Frequently asked questions

What is a collar on BSX?
A collar on BSX is the collar strategy applied to BSX (stock). The strategy is structurally neutral (protective): A collar pairs long stock with a protective out-of-the-money put financed by a short out-of-the-money call, capping both tails of the position around the current spot. With BSX stock trading near $52.70, the strikes shown on this page are snapped to the nearest listed BSX chain strike and the premiums come straight from the end-of-day bid/ask midpoint.
How are BSX collar max profit and max loss calculated?
Max profit roughly equals short-call strike minus cost basis plus net premium; max loss roughly equals cost basis minus long-put strike minus net premium. Breakeven shifts by the net premium. For the BSX collar priced from the end-of-day chain at a 30-day expiry (ATM IV 36.50%), the computed maximum profit is $255.00 per contract and the computed maximum loss is -$245.00 per contract. Live intraday quotes will differ as the chain moves through the trading session.

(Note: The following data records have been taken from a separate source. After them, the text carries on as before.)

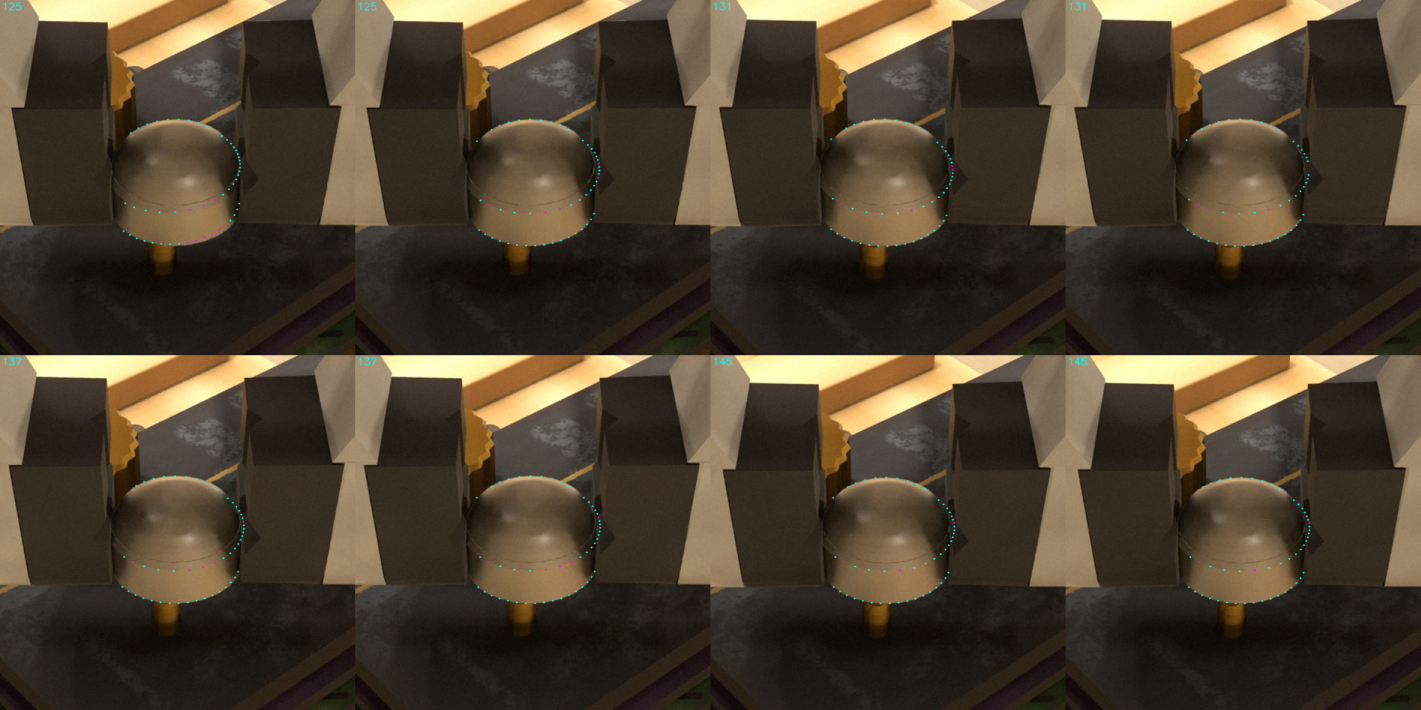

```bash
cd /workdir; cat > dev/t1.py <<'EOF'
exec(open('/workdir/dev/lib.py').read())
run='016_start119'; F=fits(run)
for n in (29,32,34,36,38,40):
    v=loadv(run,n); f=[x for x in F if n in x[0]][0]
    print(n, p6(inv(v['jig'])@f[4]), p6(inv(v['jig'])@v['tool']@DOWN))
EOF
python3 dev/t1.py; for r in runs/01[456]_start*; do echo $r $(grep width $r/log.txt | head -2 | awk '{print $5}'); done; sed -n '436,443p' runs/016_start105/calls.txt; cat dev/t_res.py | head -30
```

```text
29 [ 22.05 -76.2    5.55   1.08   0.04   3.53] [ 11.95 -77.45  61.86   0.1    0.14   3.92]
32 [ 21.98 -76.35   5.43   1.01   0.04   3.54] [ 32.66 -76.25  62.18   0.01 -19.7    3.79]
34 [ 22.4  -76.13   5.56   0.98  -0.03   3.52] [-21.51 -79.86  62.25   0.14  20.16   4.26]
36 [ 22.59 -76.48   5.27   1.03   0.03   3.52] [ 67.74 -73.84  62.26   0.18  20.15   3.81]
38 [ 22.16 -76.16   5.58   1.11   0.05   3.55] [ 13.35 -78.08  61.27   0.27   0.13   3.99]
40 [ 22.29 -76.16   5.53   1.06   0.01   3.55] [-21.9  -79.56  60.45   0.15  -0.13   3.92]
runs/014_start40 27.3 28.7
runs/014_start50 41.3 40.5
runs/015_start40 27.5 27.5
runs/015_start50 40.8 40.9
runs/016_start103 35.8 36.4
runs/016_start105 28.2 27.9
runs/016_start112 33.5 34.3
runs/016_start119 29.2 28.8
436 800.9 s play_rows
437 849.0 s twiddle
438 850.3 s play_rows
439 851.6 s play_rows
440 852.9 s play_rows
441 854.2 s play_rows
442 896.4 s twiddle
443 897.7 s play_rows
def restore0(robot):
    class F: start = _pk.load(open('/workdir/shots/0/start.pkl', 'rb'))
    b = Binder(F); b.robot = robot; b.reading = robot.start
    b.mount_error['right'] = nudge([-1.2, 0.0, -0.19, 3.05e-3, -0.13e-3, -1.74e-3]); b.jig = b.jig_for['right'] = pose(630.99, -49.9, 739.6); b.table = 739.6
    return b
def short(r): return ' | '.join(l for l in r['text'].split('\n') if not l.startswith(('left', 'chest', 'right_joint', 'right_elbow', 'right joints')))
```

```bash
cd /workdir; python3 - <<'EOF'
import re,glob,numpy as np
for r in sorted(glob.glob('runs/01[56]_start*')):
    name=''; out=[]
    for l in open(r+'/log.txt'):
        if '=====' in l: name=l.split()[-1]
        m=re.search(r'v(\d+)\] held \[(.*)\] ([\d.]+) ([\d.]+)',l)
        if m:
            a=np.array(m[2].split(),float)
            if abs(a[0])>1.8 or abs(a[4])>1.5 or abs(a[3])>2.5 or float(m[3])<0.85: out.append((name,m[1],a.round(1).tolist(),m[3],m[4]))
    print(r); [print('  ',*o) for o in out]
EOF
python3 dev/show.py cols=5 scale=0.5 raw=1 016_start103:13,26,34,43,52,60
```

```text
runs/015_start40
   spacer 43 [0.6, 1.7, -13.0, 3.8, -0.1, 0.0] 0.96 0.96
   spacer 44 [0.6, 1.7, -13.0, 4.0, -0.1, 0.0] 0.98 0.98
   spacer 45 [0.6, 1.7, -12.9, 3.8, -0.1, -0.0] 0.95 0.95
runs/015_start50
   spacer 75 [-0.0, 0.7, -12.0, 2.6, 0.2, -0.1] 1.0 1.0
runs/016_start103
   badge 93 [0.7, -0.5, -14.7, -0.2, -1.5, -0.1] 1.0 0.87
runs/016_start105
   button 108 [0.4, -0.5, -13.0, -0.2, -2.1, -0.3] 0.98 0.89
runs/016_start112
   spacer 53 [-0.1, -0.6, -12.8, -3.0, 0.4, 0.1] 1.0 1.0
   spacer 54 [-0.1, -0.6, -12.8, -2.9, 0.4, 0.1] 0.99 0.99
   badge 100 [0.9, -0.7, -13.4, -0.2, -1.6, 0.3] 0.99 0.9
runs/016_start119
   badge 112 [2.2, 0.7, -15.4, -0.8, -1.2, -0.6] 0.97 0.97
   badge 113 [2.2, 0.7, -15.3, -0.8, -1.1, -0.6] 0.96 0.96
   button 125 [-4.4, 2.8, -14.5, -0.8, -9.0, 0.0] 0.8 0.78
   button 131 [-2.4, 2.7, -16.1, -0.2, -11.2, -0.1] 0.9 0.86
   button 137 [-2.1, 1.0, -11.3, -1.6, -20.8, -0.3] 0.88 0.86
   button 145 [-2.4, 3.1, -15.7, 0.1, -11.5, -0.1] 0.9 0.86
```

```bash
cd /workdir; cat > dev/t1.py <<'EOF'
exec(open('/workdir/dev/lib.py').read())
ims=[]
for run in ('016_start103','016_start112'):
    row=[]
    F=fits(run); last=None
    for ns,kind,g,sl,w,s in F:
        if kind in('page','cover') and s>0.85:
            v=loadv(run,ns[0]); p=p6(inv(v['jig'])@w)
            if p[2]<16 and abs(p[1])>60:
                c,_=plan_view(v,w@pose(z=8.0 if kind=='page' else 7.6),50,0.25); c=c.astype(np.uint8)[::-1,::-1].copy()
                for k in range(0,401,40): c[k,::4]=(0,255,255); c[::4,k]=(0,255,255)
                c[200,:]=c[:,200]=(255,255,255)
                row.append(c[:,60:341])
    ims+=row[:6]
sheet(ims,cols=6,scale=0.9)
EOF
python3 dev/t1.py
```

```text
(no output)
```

What is the breakeven for a BSX collar?
The breakeven for the BSX collar priced on this page is roughly $52.45 at expiration, derived from end-of-day chain premiums. Breakeven is the underlying price at which the strategy's P&L crosses zero ignoring transaction costs and assignment risk. The current BSX market-implied 1-standard-deviation expected move is approximately 10.46%; if the move sits well outside the breakeven distance, the structure's risk-reward becomes correspondingly tighter.
When should you consider a collar on BSX?
Collars on BSX hedge an existing long BSX stock position; the long put sets a floor while the short call finances it, often run as a near-zero-cost hedge during expected volatility windows.
How does current BSX implied volatility affect this collar?
BSX ATM IV is at 36.50% with IV rank near 54.52%, which is mid-range against its 1-year history. Strategy selection depends more on directional thesis and expected move than on a strong IV signal.